The piano music was absolutely beautiful on Sunday. A church member blessed us with his gifts. Every week, I see God’s gifted people pour out a blessing for the church and for the world. Every week I meet educators, business leaders, parents, grandparents, laborers, homemakers, students and more who shine the love and goodness of God to people in their lives—both the greatest and the least.

I even met the great-granddaughter of Rev. F.W. Herzberger, a forefather, and pace-setter in our very own Lutheran Church—Missouri Synod. His great-granddaughter, Suzanne, spoke fondly about her beloved relative who was known for helping the disenfranchised.

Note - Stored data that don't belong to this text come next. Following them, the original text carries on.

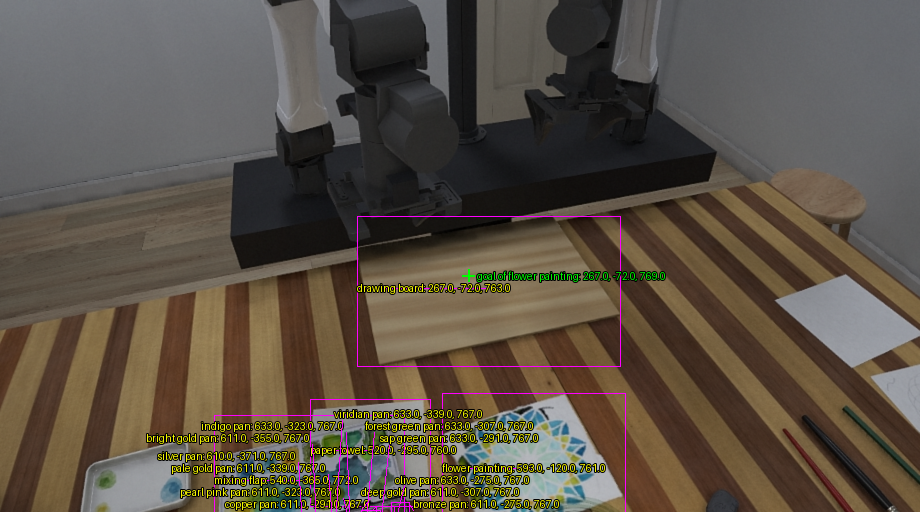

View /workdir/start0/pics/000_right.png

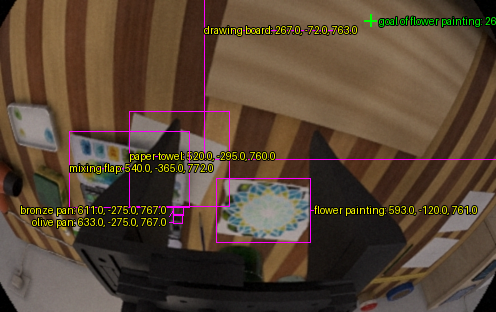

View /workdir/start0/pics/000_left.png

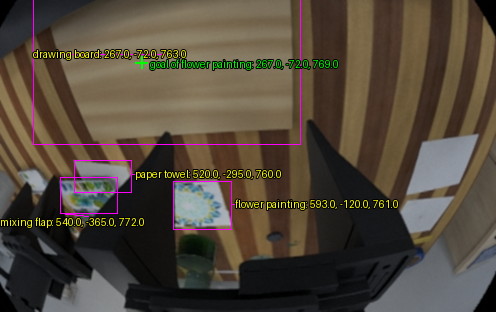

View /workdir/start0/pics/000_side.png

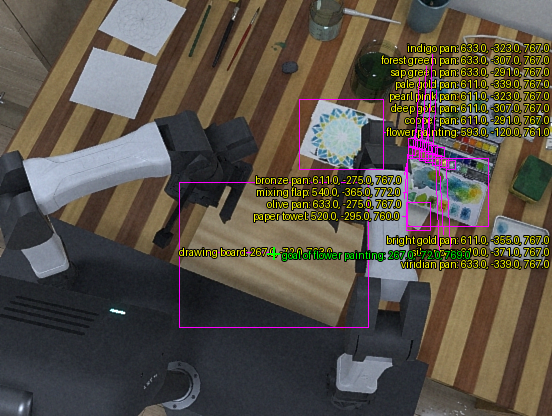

Rev. Herzberger graduated from the seminary in 1882. During his first four years of ministry, he started six congregations. As he served God’s people, he led the way in advocating for those cast aside. He championed the poor and hungry. He rallied people around racial equality and compassion. He also took the risk to enter the brokenness of urban blight.

In 1899, Herzberger became the first “city missionary” in the LCMS. Instead of being called by one congregation, he was called by the St. Louis Mission Society, a new organization that recognized the emerging needs of the city. Herzberger had a gift the church needed: Born in the United States twenty years after the emigration of our LCMS foregathers, Herzberger spoke English. The LCMS knew the needs of the community and responded with Gospel vigor.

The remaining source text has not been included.